Kurze Zeit später – es war Herbst 2020 und die ganze Welt hielt wegen Corona den Atem an – musste René Wieser überraschend beide Augen unter Vollnarkose operieren. Das warf ihn komplett aus der Bahn. Vor Weihnachten folgte eine Lungenembolie, und das folgende Jahr 2021 war durch eine schwere Krankheit geprägt. Aufgrund einer Verengung des Wirbelkanals im Halsbereich (Stenose) konnte er die rechte Körperhälfte kaum noch bewegen. Brigitte Wieser dachte, das Endesei gekommen. Die beiden Spitalaufenthalte führten zu einer schweren Verwirrtheit, die René Wieser mit nach Hause nahm. Nachts wollte er durchs Fenster oder über den Balkon ins Freie, oder er schrie im Treppenhaus, dass er endlich heimwolle. Die Lebensqualität des Paares sank praktisch von einem Tag auf den andern rapide. Er war am körperlichen und geistigen Tiefpunkt angelangt, sie stürzte durch den unerwarteten Wandel in eine tiefe Traurigkeit.

Obwohl sich ihr Mann mittlerweile körperlich erholt hat, bleibt seine Betreuung der wichtigste Bestandteil im Leben von Brigitte Wieser. Allein kann der 80-Jährige nicht mehr aus dem Haus, zu Hause liegt er oft wach auf dem Bett und hängt seinen Gedanken nach. Schleichend kommt die Inkontinenz dazu, die Schamgrenze geht verloren. Seiner Frau gegenüber wird er besitzergreifend, flucht, will ihre Handlungen rigoros kontrollieren. «Unsere Beziehung, wie sie früher war, gibt es nicht mehr», erzählt Brigitte Wieser. «Wir hatten viele Jahre ein schönes Miteinander. Heute ist es eine Einbahnstrasse.»

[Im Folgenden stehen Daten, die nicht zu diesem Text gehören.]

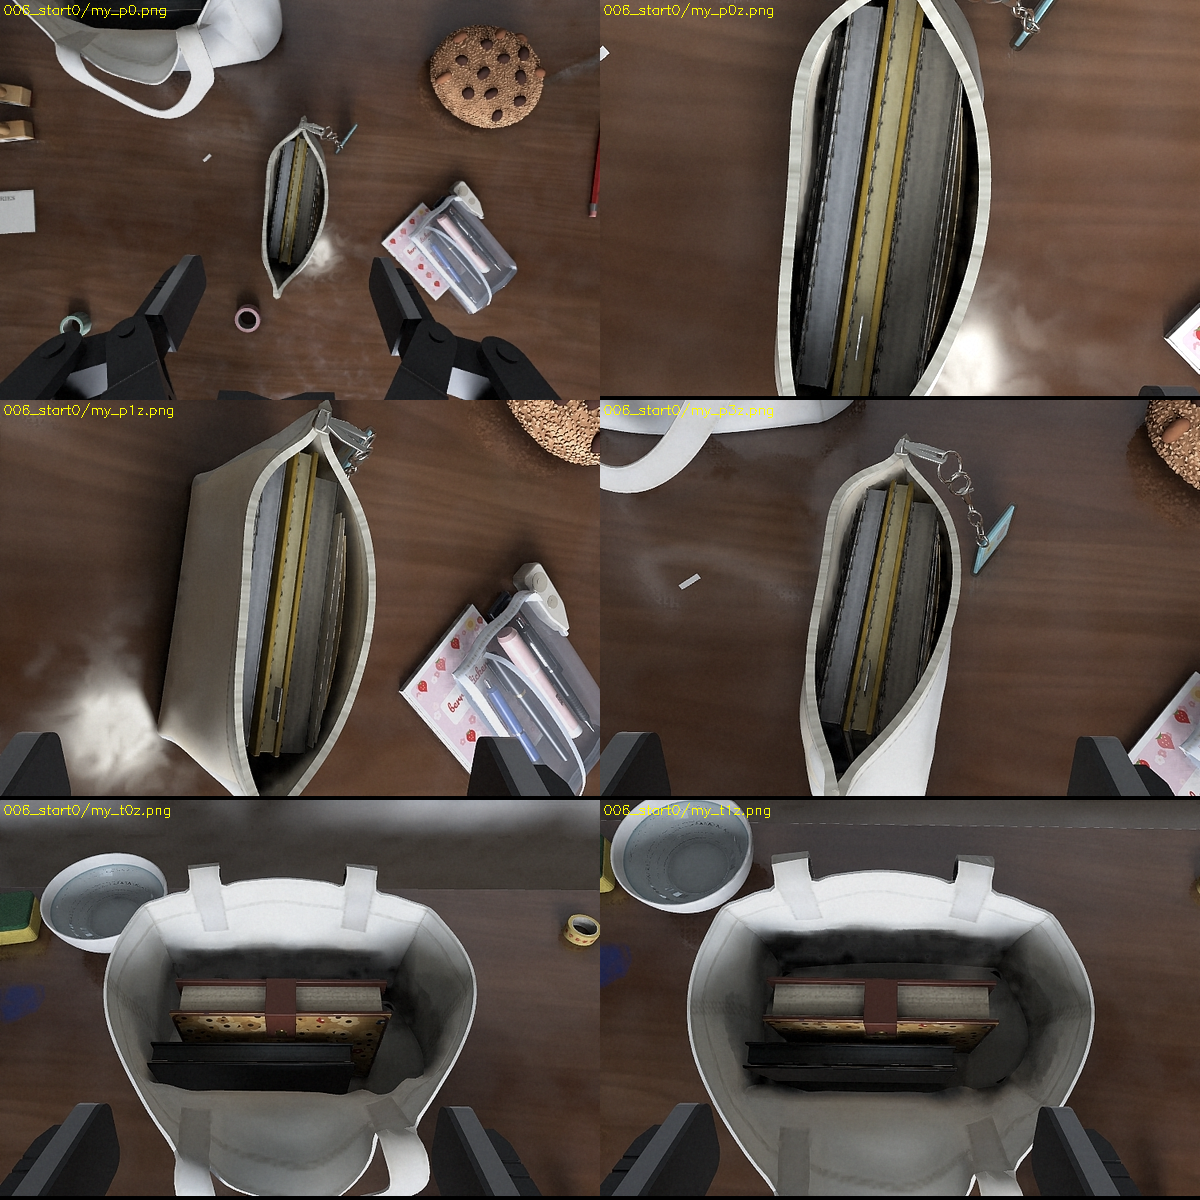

Am stärksten zeigt sich dies in der Kommunikation. Alltägliche Wörter verschwinden mit dem Fortschreiten der Krankheit. Eine kürzlich erlebte Anekdote zeigt, wie krass sich das äussert: «Ich fragte meinen Mann, was es im Tagesheim zu essen gab. Er meinte: ‹einen Pudding›. Ich wusste es von der Speisekarte und fragte deshalb noch etwas nach. ‹Sie haben alles draufgeworfen›, erzählte er.» Brigitte Wieser schmunzelt: «Es gab Pizza.»

Angehörigengruppe hilft

Noch heute verneint René Wieser die Demenz, die erst vor einem Jahr offiziell diagnostiziert wurde. In ein Pflegeheim will er unter keinen Umständen. Was, wenn er sich irgendwann gar nicht mehr mitteilen kann? Wenn er seine Frau nicht mehr erkennt? Das macht Brigitte Wieser Angst. Sie tauscht sich deshalb regelmässig in einer Angehörigengruppe von Alzheimer St. Gallen und der beiden Appenzell aus. Über das Erlebte zu sprechen, das Gefühl, nicht mit allem allein zu sein – das tut ihr wahnsinnig gut. Auch der Tag pro Woche, den er im Tagesheim verbringt, verschafft Erleichterung. Und ihr langjähriger Hausarzt ist eine grosse Hilfe. Doch eigentlich bräuchte sie mehr: «Ich hätte dringend Ferien nötig.»

Da die St. Gallerin befürchtet, dass ein erneuter mehrtägiger Aufenthalt an einem fremden Ort ihn wieder zurückwirft, verzichtet sie darauf. Wie auf die schönen Stunden mit den Kindern im Handarbeitsunterricht. Oder die regelmässigen Mittagessen mit einer Verwandten. Der Radius ist klein geworden. Nach 50 Jahren Ehe ist dieser Abschnitt nun der Abschluss eines für lange Zeit erfüllten Lebens. Brigitte Wieser will ihrem Mann, solange es geht, beistehen.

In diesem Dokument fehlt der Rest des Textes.